Showing posts with label honey. Show all posts
Showing posts with label honey. Show all posts

Tuesday, 10 July 2012

Home Remedies

Posted by Bel

When I feel unwell, the last thing I want to do is make my way to a chemist or health food store to find some magical cure for my ills.  I want to eat, drink, take or do something here at home.  And rest!

I love hearing about other people's home remedies.  I had a cough recently and asked around about what to take to ease it.  I didn't go out for ages, so had to make do with what I had here.  My favourite 'cures' were: homegrown honey (by the teaspoonful and in hot water - with or without lemon and/or fresh ginger), essential oils to breathe more easily, keeping very warm - especially my feet, and lots of rest.  I wanted to make some chicken soup, or a spicy stir fry, but I just didn't have the energy to cook much so went with what the family were having...

And this week I had a headache.  Lavender oil and massage are my favourite headache cures.  And using accupressure on my hands and head always gives relief too!

Accupressure also relieves nausea for me, as does consuming anything containing ginger, and perppermint tea.

These remedies are as easy to have around as a box of pain killers or bottle of cough syrup from the pharmacy, but they are natural, inexpensive and generally without side effects.

When the winter ills and minor ailments strike - what do you reach for, to ease the symptoms?

Tuesday, 6 March 2012

Beginning Beekeeping

Posted by Bel
from Spiral Garden

Have you heard about how much trouble honeybees are in?  Bees aren't just a means to obtaining honey, bees are actually responsible for the pollination of most plants which provide food for us.  They play a vital role in the survival of our society!

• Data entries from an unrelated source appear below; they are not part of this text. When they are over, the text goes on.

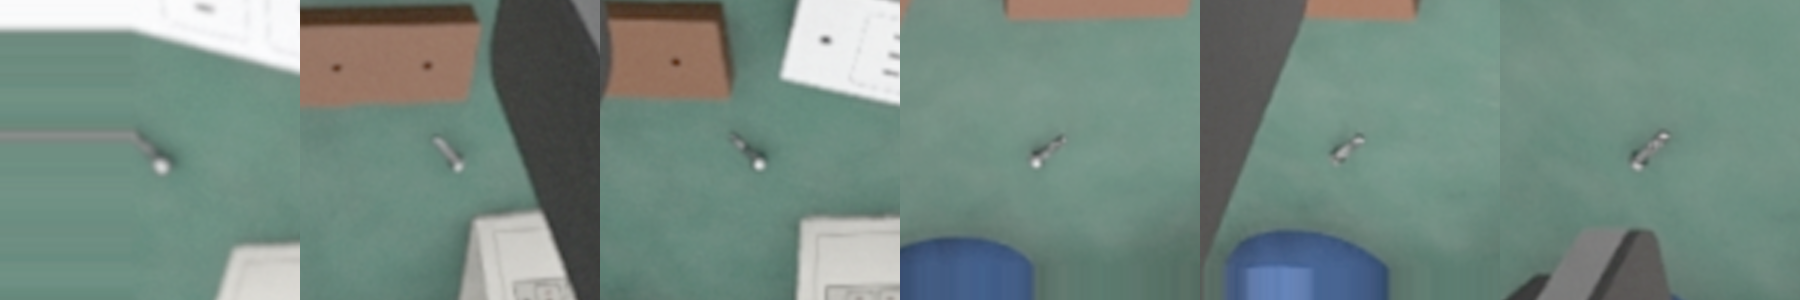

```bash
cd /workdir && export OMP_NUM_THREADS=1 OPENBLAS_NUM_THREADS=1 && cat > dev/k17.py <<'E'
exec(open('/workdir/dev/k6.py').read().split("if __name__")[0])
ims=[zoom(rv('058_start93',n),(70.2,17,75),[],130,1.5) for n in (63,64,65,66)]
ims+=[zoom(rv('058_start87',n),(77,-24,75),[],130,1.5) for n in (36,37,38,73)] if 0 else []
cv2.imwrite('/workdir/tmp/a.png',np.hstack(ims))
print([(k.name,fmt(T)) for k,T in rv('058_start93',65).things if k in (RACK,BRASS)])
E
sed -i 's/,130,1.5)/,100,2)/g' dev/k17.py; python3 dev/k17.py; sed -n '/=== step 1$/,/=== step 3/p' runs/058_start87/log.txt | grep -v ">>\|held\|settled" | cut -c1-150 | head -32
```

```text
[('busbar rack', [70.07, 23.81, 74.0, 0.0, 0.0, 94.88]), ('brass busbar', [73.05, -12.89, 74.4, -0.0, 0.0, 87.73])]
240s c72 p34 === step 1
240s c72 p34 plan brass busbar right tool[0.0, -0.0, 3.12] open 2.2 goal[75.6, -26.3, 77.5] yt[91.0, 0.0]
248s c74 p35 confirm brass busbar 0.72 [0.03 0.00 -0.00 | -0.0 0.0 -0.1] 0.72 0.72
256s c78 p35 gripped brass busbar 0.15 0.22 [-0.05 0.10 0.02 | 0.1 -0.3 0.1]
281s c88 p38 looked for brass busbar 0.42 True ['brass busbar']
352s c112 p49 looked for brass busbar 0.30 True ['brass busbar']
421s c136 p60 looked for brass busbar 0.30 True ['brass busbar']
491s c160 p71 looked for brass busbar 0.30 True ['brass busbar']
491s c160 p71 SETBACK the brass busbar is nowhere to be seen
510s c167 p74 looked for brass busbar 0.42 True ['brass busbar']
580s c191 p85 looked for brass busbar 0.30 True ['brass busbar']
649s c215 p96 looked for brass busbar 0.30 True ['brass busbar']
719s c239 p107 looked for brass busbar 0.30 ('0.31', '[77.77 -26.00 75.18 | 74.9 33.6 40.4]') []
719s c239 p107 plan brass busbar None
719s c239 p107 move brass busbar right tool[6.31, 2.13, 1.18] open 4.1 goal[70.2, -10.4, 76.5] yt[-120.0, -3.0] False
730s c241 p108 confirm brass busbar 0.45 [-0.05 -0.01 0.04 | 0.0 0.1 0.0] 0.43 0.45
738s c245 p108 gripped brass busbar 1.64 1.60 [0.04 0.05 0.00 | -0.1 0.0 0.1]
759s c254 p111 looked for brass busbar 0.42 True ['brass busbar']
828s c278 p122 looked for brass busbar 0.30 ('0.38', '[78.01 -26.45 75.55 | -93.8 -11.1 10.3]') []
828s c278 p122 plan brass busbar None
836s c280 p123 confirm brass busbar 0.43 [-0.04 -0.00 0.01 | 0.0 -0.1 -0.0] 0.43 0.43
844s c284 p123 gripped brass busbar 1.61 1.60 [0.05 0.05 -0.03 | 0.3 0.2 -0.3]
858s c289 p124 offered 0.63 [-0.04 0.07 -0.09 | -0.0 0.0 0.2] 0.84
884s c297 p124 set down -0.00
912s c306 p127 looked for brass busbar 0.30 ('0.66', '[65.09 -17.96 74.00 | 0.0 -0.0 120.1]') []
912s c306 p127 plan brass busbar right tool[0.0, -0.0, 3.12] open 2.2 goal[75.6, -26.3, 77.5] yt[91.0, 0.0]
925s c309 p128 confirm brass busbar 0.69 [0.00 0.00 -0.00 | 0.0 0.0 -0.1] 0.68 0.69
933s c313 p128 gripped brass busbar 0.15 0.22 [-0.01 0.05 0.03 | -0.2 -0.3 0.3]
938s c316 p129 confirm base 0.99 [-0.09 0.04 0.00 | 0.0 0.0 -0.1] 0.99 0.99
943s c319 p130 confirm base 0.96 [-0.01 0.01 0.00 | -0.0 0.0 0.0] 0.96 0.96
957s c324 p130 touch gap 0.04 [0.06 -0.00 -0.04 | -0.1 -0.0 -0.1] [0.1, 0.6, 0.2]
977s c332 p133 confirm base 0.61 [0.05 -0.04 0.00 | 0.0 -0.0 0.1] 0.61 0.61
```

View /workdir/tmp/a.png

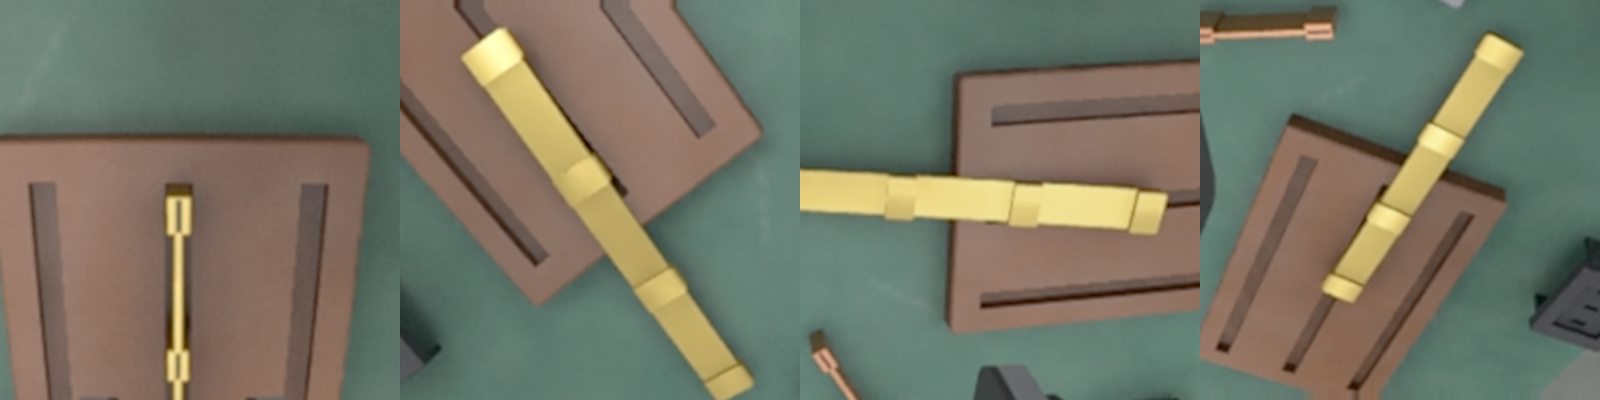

Bees face many challenges, and beekeepers can help increase healthy honeybee populations.  In pesticide-free areas especially, even if you don't want to be a beekeeper, you might like to offer some of your land (or rooftop even) for someone else's hives.  As well as producing honey, having bees on site helps increase the productivity of gardens, farms and orchards.

For awhile we have wanted to have our own bee hives.  As well as pasture land, we have rainforest, a large mixed orchard, a macadamia grove, wild food and flower gardens and numerous wind/privacy breaks of native trees.  We have had some hives here for a few years that belong to someone else, but for various reasons we decided to learn more about the honey bee business ourselves...


First I got a few library books, which explained some basic beekeeping info.  We still had many questions, though, so we asked a friend for advice.  He is part of a beekeeping club locally and was a wealth of info.  We asked more people we knew with hives and got some conflicting information, but also a lot of local knowledge.  We found out what we'd need to buy, and what we could borrow.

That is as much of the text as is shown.